The Android Developers Blog has a companion piece on Gemma 4 and its impact for Android developers. Gemma 4: The new standard for local agentic intelligence on Android. Android Studio gets local AI code assistance with Gemma 4, trained on Android development and designed with Agent Mode in mind, so you can leverage the full suite of agentic capabilities for refactoring, building features, applying fixes iteratively. On the device side, Gemma 4 is the base model for the next generation of Gemini Nano — Gemini Nano 4 — which is up to 4x faster than the previous version and uses up to 60% less battery. The AICore Developer Preview lets you prototype with Gemma 4 E2B and E4B models directly on supported devices. It’s a nice showcase of local-first agentic intelligence under an open license.
Now for something a little uncomfortable. We Trained 47 Models and Lost the Best One. Then We Found Vertex AI Experiments. This piece covers the reproducibility problem in machine learning. A 2025 survey found that 90% of researchers acknowledge a reproducibility crisis, and an estimated 63% of ML project failures trace back to irreproducible experiments. The author walks through the progression most teams go through — starting with Jupyter notebooks, moving to spreadsheets, then naming conventions, then the “we should use MLflow” discussion that never really gets implemented, and finally the audit where nobody can answer what model is in production or why.
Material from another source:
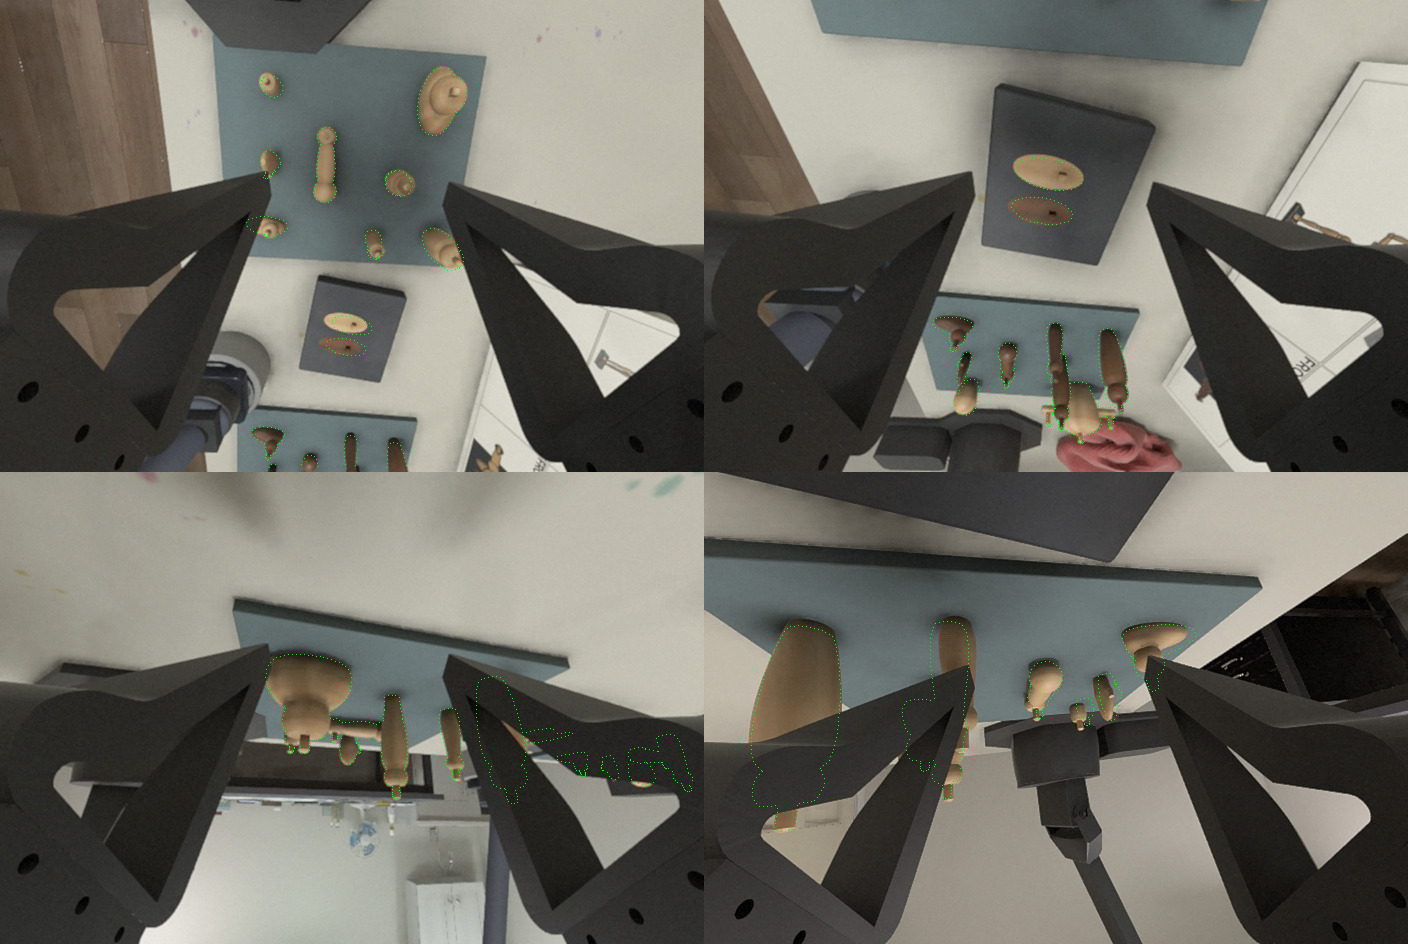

The solution is structured experiment tracking: log parameters, metrics, artifacts, metadata, and environment for every run. The piece shows a minimal example with Vertex AI Experiments — just six extra lines around existing training code. Then you can sort all your runs by any metric with a single query, register the best model with full lineage back to the experiment run that produced it. Teams that implement proper experiment tracking report 60 to 80% reduction in experiment debugging time.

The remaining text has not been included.